Bir başka taraftan 6 Şubat depremleri yeni bir gerçekle daha yüzleşmemiz gerektiğini gösterdi. Sadece 1999 öncesi yapılan eski yapı stokumuzun sorunlu olduğunu farz ederken, yeni yapıların da yer yer eskileri kadar risk taşıdığını gördük. Yenilenen mevzuata, güncel yapım tekniklerine uygun yapıldıkları ve denetlendikleri için az hasar almasını beklediğimiz yeni yapılar da depremde önemli kayıplara yol açtı. Hatta trajik, açıklanamaz görüntülerle karşılaştık. Birlikte yapılmış ikiz apartmanlardan 6306 sayılı Afet Kanunu’na göre riskli yapı ilan edilerek yeniden yapılanın tamamen çöktüğü, eski yapının ayakta kaldığı akıl almaz örnekler ile karşılaştık. Depreme dayanıklı ve güvenli şeklinde reklamları yapılan lüks konutlar, rezidanslar ne yazık ki insanlarımıza tabut oldu.
Zemin durumuna uygun olmayan imar planı kararları, yeterli zemin etüdü yapılmadan verilen inşaat izinleri, doğanın kurallarını ve bilimin yol göstericiliğini dinlemeden rant hırsıyla yapılanların sonucunu acı bir şekilde gösterdi.

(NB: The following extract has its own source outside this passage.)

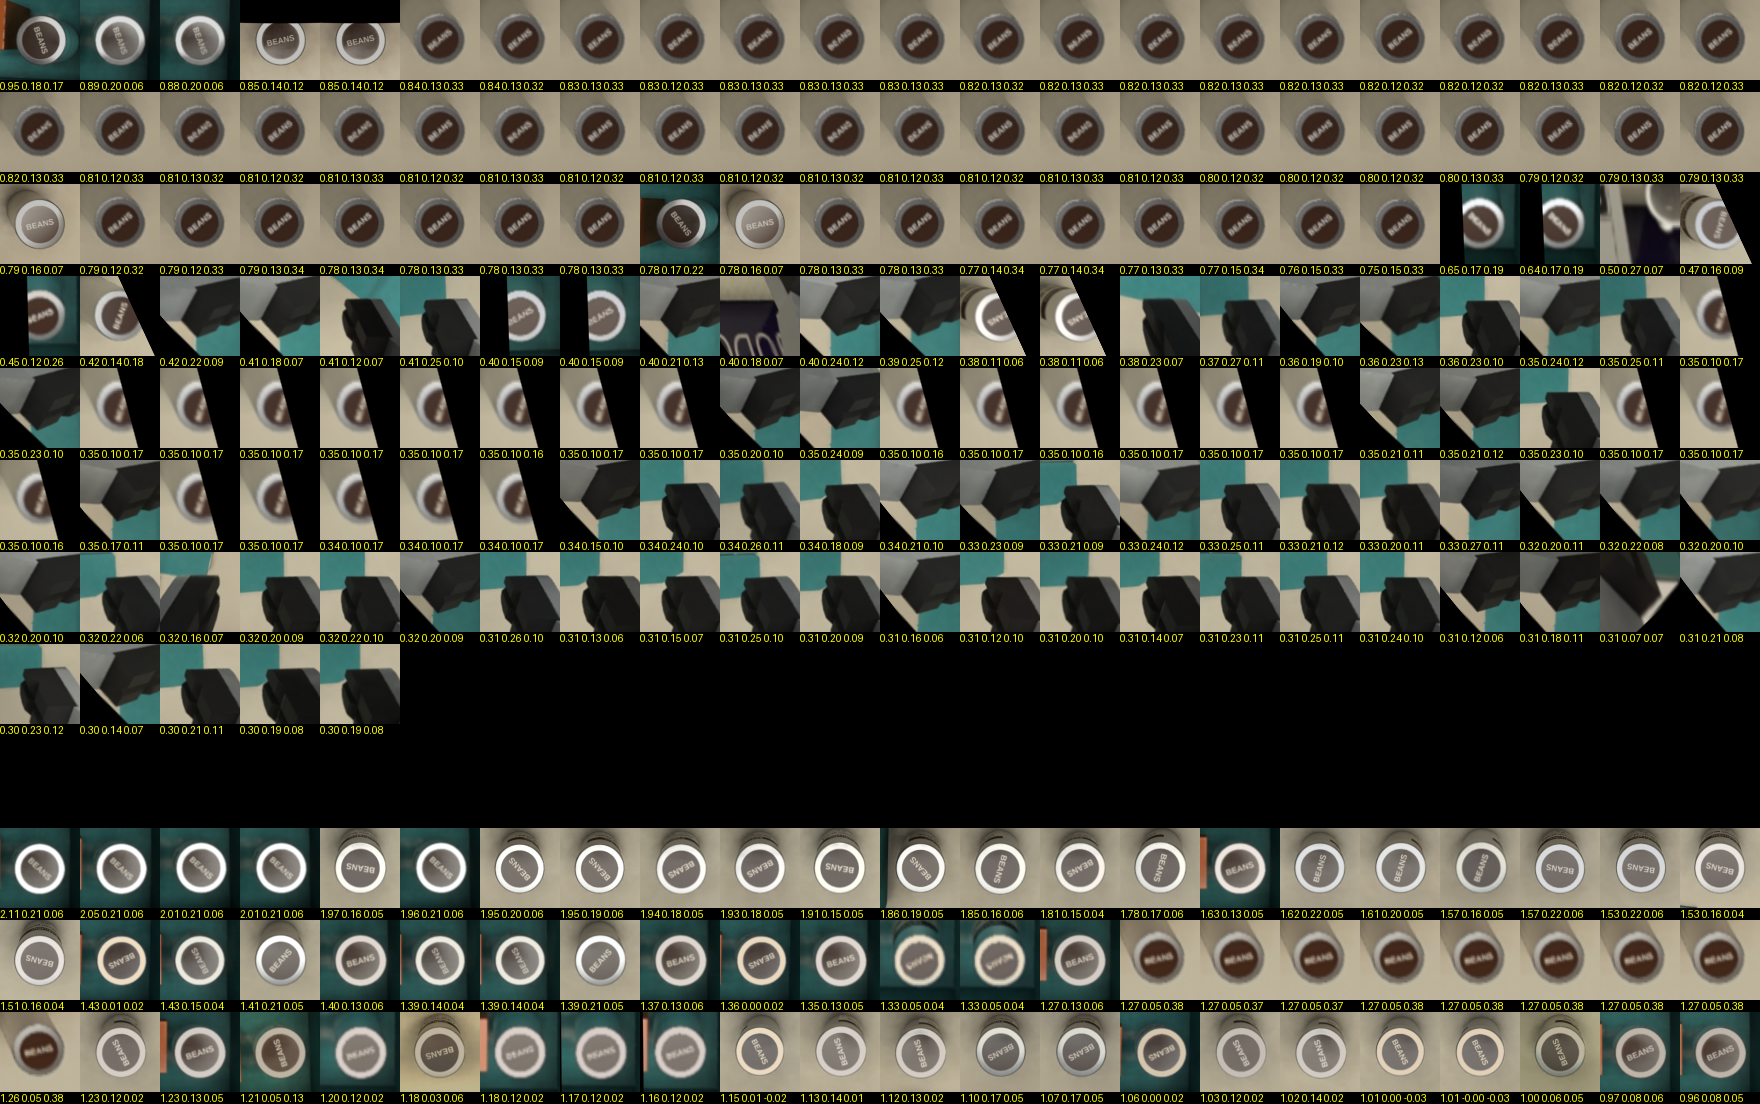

Ticarileşen yapı denetim süreci, yetersiz mühendislik hizmetleri, malzeme ve işçilik kaynaklı problemler, kaçak yapılara göz yuman imar afları, denetim görevini yerine getirmeyen merkezi ve yerel yönetimler şeklindeki hatalar zinciri kaçınılmaz sonu büyük bir yıkımla getirdi. Bu son bize, sorunun sadece bilime ve tekniğe yeterince kulak verilmemesi değil aynı zamanda bir ahlak ve sistem sorunu olduğunu gösterdi. Ne yazık ki yapılan tüm bu hatalar, umursamazlık, beceriksizlik ve iş bilmezlik bizi bu felakete sürükledi.

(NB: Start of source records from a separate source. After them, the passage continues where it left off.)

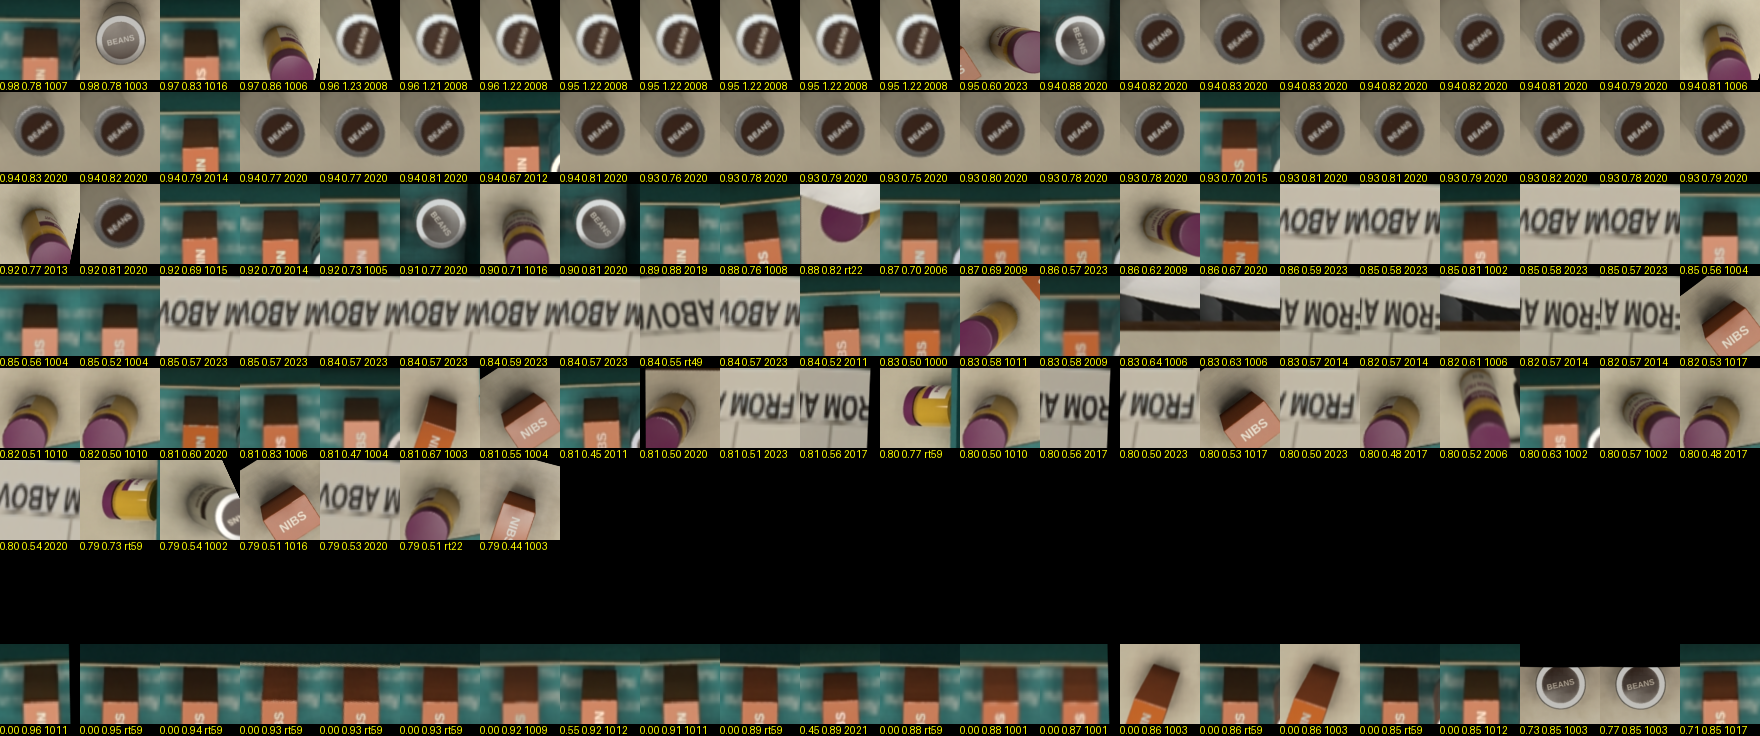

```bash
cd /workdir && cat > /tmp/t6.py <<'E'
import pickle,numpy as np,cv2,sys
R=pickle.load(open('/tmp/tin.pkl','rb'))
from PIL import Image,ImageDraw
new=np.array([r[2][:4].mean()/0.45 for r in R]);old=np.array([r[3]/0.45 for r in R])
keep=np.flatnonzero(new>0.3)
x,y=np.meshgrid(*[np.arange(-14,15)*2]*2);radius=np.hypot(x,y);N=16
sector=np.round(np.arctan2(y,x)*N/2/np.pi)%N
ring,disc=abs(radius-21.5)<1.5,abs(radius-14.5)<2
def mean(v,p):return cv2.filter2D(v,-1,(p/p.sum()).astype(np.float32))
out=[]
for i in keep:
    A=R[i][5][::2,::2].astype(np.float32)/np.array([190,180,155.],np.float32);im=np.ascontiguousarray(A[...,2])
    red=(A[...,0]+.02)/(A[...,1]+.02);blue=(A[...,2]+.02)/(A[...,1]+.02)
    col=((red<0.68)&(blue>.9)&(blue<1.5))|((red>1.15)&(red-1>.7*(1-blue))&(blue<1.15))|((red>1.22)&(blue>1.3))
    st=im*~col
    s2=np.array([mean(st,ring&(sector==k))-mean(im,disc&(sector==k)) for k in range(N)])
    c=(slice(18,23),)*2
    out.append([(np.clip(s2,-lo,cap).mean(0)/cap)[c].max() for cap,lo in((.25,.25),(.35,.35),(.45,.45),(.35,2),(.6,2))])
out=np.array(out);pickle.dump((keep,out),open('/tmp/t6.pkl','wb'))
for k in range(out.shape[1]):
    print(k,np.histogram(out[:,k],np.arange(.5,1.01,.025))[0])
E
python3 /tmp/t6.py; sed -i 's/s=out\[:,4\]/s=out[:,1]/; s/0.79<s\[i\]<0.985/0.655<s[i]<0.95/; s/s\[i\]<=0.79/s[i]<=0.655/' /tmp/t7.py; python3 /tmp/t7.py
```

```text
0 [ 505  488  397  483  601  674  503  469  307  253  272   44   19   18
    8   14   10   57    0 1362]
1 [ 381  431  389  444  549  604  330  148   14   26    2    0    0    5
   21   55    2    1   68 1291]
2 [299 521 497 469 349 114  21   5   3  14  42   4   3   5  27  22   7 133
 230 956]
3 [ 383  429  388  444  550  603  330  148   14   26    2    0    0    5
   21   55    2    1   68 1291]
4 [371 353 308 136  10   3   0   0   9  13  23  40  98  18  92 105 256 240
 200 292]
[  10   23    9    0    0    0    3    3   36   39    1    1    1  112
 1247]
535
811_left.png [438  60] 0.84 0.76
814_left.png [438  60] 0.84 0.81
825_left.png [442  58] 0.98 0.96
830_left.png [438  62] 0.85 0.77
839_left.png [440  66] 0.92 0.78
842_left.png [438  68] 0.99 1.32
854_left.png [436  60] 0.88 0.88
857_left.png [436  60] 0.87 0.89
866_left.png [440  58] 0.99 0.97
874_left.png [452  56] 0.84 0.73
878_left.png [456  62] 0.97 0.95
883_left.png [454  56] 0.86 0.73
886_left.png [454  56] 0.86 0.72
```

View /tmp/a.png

Sonuç olarak deprem öncesinde ve sonrasında yapılması gerekenler yapılmadığı, kamu adına bu işlemleri düzenlemesi gereken iktidar yükümlülüklerini yerine getirmediği için 6 Şubat’ta yaşanan afet bir felakete dönüştü. İktidarın deprem gerçeğini görmezden gelmesi, yani deprem körlüğü yaşadığımız acılara zemin hazırladı. Bir sonraki olası depremde yine büyük yıkımlar ile karşılaşmak istemiyorsak, önümüzde yapılması gerekenlerden oluşan uzun bir liste var. Bizi ülkece fedakârlık isteyen zorlu bir görev bekliyor ve başka bir şansımız da yok. 6 Şubat Kahramanmaraş depremlerine iktidar gözlerini kapadığı için hazırlıksız yakalandı ama vatandaşlar ve sivil toplumun iş birliği ile büyük bir dayanışma sergilendi. Aynı acıları yeniden yaşamamak için sivil toplum örgütlenmesini, kamuyla iş birliğini artırmamız, tek adam iktidarının beceriksizliğine karşı bilime ve ortak akla dayanan yeni bir yönetim sistemini inşa etmemiz gerekiyor. Yani iş yine bizlere düşüyor. Şimdi ülkemiz için, çocuklarımızın geleceği için, dayanıklı şehirlerde sağlıklı ve güvenli bir yaşam için yeni bir başlangıç diyerek kolları sıvama zamanı.